Flint haussa un sourcil alors qu’il allait entrer dans le réfectoire. Il entendit un bruit de métal qui tapa le sol, et son mari lâcha un juron, ce qui effraya son marmiton.

— Aïeeeeeuh ! hurla Gabriel. Mon pied !

Le blond secoua sa tête. Monsieur Kent devait encore avoir échappé la marmite du potage, pour la troisième fois cette semaine. Il s’agissait du marmiton le plus maladroit de la cuisine et c’était la seule chose qu’il soit assez compétant de faire, à part se battre. Le jeune homme maigrelet et timide, s’excusa auprès de Gabriel et enleva son tablier avant de quitter la cuisine en pleurant. Le colosse soupira, tandis qu’un autre cuisinier vint l’aider à nettoyer les dégâts.

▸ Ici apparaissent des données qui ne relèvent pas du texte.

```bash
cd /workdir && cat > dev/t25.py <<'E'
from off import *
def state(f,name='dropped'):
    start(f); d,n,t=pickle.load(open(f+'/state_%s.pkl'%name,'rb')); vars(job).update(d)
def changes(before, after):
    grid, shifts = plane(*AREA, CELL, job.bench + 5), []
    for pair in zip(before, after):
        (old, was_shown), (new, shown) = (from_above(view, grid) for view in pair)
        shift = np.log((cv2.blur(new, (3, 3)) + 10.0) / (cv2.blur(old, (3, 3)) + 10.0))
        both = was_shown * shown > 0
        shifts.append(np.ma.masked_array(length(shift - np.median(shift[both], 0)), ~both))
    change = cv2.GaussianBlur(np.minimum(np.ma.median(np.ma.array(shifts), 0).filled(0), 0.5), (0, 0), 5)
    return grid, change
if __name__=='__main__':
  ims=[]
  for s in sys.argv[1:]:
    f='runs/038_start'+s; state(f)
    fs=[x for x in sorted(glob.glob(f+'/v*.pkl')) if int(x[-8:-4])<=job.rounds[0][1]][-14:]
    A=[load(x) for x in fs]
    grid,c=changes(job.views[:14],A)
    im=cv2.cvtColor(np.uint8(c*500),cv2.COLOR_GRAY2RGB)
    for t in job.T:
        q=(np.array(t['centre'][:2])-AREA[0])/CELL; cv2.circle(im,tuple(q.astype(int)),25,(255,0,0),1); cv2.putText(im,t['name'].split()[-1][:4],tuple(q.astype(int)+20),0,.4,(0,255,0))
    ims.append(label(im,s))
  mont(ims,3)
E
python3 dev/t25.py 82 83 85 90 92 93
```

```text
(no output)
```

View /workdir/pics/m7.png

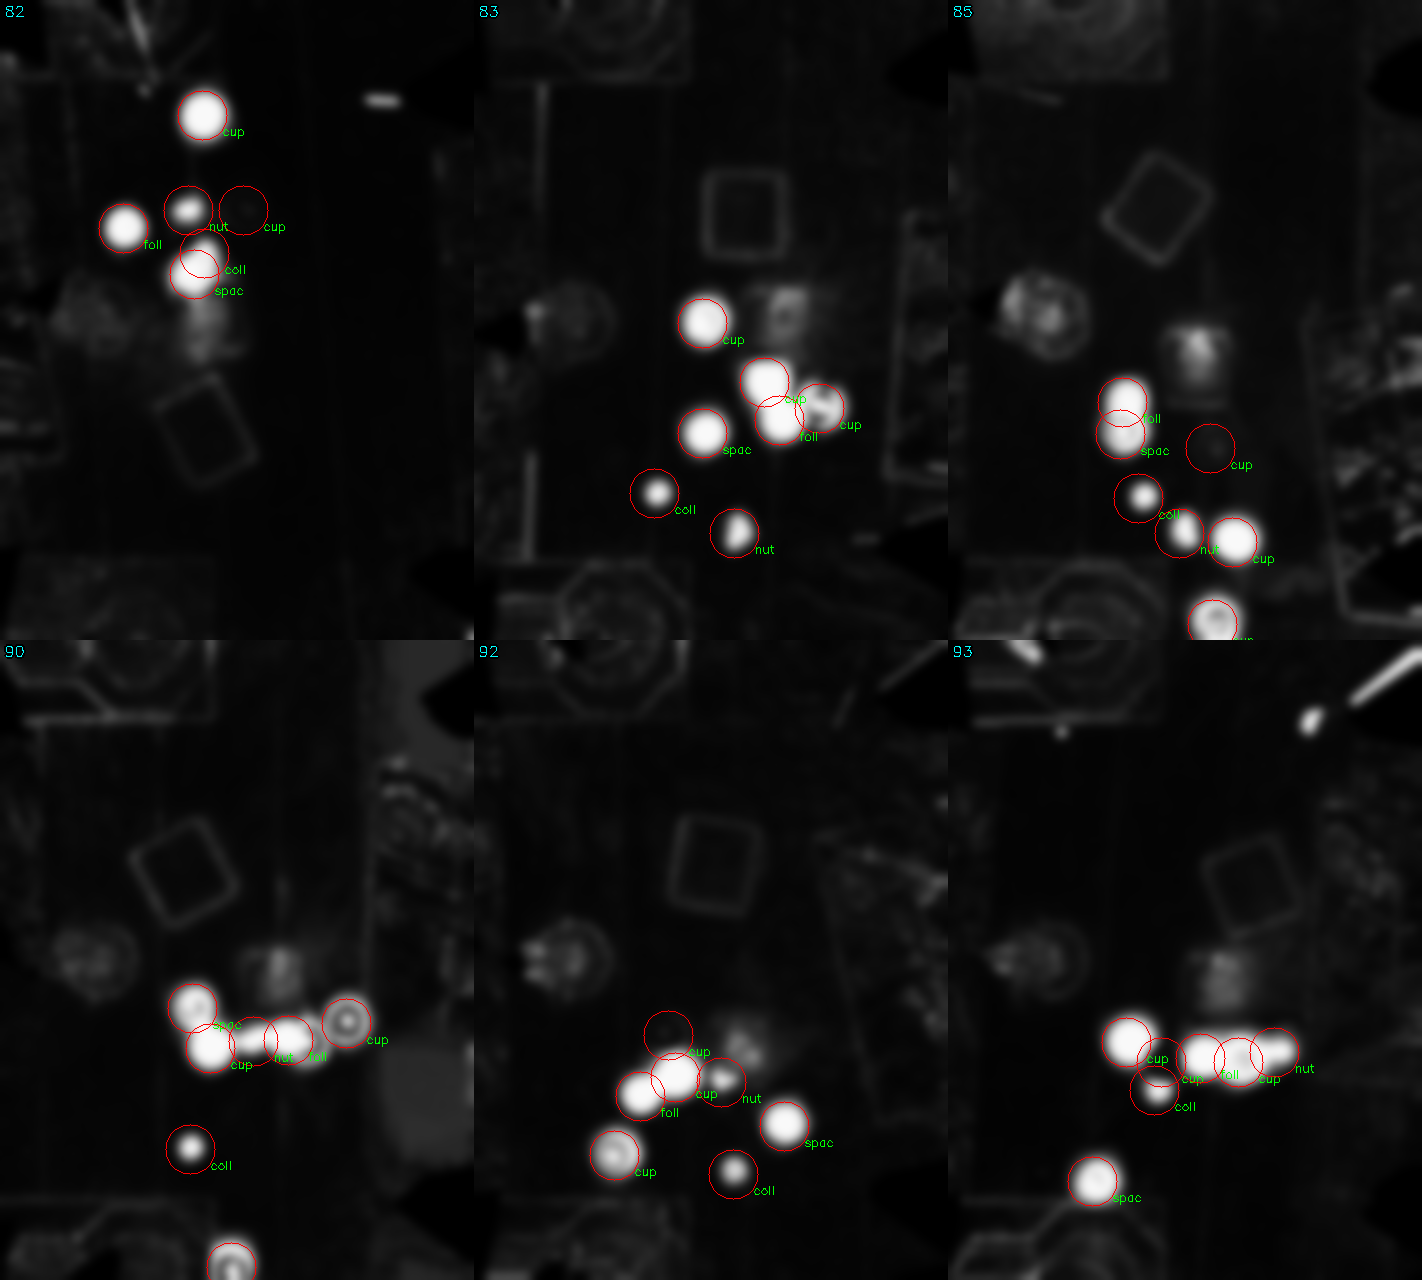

— Il devrait laisser tomber et se porter volontaire dans l’une des serres, celui-là, mentionna Flint qui s’approcha du comptoir.

Il se servit une pomme, sous le regard de son mari qui soupira. Le blond en profita pour sortir une liste de sa bague magique, avant de la mettre devant lui.

— En passant, voici une liste de requêtes écrites par les infirmières, ajouta-t-il. Quelques-uns de leurs patients sont très sélectifs.

— Encore ? ronchonna Gabriel. Ils sont difficiles… Pfft…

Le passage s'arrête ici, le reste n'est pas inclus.